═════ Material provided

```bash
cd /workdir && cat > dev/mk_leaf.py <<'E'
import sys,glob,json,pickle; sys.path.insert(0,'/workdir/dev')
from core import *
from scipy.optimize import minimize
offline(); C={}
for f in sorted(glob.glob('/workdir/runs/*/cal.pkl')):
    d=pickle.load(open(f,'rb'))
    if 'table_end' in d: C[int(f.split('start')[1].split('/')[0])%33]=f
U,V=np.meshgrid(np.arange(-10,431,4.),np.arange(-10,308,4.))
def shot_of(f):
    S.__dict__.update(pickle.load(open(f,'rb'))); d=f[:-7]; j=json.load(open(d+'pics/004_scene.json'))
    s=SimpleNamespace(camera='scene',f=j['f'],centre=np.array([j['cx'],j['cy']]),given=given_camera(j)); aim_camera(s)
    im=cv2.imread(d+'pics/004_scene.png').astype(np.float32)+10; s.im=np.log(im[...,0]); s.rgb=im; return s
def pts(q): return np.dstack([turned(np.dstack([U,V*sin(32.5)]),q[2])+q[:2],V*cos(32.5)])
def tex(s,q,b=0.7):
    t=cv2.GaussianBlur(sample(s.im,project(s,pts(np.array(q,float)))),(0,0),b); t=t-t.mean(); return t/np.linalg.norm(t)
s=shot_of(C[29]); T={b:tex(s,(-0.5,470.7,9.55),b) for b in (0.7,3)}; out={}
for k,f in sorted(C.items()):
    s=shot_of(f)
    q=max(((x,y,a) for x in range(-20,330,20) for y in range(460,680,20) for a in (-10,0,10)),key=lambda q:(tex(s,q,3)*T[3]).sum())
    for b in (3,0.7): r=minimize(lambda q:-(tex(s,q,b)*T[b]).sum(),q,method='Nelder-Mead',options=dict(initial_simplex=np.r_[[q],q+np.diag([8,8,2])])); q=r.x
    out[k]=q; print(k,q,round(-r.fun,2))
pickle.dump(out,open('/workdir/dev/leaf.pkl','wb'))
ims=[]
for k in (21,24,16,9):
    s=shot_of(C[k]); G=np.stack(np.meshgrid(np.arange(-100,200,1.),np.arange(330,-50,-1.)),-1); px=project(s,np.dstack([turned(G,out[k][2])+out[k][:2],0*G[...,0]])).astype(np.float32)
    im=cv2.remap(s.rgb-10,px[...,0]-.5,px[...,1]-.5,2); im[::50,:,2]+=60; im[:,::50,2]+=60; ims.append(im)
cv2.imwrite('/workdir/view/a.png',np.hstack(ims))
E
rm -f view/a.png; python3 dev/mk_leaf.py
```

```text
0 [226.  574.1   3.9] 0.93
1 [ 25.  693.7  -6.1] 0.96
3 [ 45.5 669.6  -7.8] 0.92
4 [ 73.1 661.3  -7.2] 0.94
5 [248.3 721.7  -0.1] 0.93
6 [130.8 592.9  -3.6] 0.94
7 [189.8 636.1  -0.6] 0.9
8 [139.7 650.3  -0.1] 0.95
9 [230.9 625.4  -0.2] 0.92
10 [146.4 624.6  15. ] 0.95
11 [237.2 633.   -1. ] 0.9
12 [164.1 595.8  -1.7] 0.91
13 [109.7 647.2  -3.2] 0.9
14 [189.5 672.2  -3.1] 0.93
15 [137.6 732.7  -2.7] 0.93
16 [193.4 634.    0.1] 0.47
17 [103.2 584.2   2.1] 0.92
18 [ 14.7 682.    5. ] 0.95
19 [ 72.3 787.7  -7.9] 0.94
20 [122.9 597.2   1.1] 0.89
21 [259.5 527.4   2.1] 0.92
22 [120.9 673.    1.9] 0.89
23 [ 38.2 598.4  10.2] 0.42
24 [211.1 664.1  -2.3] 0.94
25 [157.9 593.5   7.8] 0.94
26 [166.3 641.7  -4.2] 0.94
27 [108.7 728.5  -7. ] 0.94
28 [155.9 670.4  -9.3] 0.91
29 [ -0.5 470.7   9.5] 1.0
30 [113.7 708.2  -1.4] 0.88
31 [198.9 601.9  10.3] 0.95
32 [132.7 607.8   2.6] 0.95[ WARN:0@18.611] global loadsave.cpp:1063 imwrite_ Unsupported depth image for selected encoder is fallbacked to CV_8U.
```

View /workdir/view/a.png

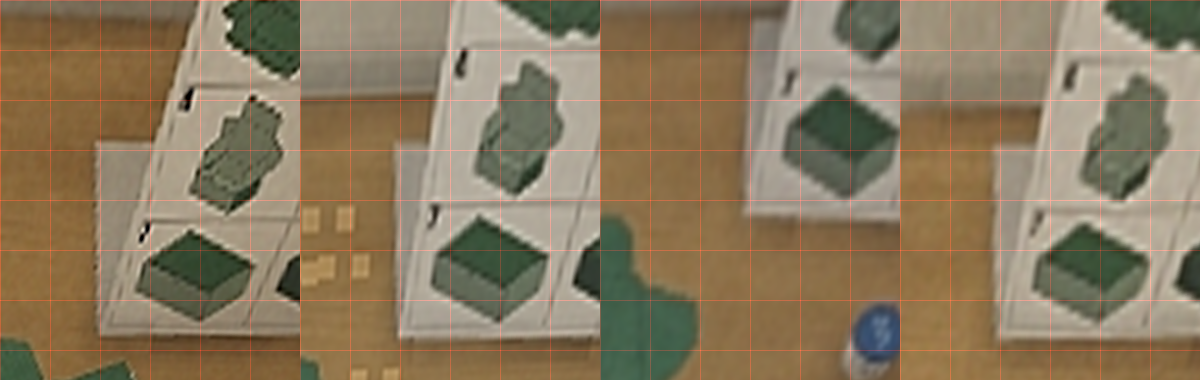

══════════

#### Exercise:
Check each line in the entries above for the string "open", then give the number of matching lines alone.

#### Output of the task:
3